Young British consumers are continuing to move away from eating meat, according to a dining trends survey by branding agency I-AM.
The agency surveyed 2,000 UK residents from 18 to 35-years old and found that 43% of the participants, as well as 52% of 36 to 45-year olds, eat less meat than they used to.
Statistics show that veganism has seen a booming 542% increase since 2016, with 3.5 million Brits identifying as vegan this year, according to the Vegan Society. More than seven million identify as vegetarian.
I-AM managing director Jon Blakeney said: “As veganism gains popularity, it is going through somewhat of a rebrand. Veganism used to be positioned as a ‘clean’ or healthy option to lure in non-vegans at least, but as more and more people are switching to plant-based diets, guilt-free indulgencies are needed to serve audiences as plant-based diets go mainstream.”

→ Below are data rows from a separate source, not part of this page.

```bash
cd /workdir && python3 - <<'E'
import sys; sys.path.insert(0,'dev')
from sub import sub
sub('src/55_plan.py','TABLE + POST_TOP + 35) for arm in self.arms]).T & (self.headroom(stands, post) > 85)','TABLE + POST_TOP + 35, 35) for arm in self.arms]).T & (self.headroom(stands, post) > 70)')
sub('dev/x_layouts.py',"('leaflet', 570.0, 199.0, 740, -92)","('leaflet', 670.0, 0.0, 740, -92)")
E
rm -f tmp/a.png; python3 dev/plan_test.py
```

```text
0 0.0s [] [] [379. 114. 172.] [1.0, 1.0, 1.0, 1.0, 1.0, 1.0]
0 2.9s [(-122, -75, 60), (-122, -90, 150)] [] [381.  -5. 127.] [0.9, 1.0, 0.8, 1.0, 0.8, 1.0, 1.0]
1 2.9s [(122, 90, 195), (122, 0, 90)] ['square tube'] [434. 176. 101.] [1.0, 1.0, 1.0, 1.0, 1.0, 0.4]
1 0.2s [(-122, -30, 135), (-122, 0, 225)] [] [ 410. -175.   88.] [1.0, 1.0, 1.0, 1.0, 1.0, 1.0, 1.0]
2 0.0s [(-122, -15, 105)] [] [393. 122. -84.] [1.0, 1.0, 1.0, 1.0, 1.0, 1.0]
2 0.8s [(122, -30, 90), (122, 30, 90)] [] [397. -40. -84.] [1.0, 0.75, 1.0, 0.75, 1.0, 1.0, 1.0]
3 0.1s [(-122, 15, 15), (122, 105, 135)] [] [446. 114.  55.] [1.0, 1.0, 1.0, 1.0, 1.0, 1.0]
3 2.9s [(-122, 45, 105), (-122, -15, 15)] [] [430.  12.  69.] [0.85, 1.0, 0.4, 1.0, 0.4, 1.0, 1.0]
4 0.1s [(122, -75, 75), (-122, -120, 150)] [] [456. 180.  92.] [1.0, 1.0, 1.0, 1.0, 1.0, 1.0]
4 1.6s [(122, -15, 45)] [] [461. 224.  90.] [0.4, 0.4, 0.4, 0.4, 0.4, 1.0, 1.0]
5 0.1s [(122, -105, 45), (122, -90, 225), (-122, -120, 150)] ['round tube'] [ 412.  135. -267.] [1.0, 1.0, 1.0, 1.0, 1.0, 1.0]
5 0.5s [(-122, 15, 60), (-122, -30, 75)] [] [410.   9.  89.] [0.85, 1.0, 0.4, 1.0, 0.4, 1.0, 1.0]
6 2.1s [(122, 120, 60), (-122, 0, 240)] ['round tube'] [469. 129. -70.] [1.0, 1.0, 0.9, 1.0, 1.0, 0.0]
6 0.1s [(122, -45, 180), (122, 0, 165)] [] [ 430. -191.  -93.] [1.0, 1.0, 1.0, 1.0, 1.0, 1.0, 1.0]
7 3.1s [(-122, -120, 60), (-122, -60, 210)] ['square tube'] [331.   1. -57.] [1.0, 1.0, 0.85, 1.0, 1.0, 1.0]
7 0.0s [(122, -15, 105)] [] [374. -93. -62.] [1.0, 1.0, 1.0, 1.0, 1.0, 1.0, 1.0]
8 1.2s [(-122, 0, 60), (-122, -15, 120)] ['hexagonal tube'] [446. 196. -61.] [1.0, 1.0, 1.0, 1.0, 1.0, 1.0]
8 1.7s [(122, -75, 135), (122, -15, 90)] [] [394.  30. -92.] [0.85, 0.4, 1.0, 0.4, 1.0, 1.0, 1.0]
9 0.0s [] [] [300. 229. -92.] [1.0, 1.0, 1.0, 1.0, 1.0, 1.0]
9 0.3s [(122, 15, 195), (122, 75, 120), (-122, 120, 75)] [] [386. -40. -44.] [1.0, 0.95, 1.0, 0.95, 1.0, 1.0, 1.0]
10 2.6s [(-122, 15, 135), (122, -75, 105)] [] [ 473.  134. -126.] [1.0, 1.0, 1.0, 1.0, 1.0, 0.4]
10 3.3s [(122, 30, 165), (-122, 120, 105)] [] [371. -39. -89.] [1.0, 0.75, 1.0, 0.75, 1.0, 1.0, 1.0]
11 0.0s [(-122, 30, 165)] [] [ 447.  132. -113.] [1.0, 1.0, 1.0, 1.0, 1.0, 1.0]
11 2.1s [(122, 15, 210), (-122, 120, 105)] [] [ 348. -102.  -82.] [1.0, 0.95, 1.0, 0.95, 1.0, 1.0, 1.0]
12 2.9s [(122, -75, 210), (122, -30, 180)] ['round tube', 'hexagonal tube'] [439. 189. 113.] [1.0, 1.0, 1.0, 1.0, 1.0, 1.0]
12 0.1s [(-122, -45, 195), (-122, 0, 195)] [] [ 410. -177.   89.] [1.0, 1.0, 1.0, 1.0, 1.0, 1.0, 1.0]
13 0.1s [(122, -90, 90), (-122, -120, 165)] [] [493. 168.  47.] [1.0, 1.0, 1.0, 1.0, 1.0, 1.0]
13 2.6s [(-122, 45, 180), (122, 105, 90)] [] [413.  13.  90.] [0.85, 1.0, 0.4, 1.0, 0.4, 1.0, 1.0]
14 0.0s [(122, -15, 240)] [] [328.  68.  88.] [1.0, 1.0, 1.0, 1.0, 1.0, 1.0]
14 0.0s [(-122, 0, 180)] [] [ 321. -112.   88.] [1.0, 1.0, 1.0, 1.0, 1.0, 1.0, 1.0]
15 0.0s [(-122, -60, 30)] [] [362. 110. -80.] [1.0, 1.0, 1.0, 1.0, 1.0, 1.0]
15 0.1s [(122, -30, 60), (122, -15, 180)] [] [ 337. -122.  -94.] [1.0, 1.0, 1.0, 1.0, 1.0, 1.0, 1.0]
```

The I-AM survey also identified a shift towards the use of meal-kits, as one third of the participants use them at least once a week. Some 74% said eating out encourages them to cook at home more. And 49% of those surveyed are making efforts to eat at home more often.
Other key findings include:
- 56% of participants stating they would consider eating food made by a robot
- 54% see images as more influential than text when deciding what to eat from a menu
- 80% said they would pay more for their meals if the food benefitted society
- 64% have visited pop-up restaurants in the past year.
Blakeney said: “Though word of mouth is still the strongest form of marketing, as consumers are more able to make quality dishes at home through meal-kits their loyalty is shifting to delivery and subscription services. Consumers are increasingly searching for more novel and highly experimental experiences with food and drink that they can’t produce at home.
“The last decade has seen pop-up dining emerge as a key format to shake up the dining industry. Whether through the supper clubs, interesting food stands or exclusive entertainment experiences, pop-up dining has paved the way for dining to happen in more unexpected spaces.
“Now a matured format, new dining experiences are embedding themselves into culture with more permanent restaurants and other eateries in places like gyms and shops which are being managed by new players, offering their audiences targeted experiences through brand extensions.”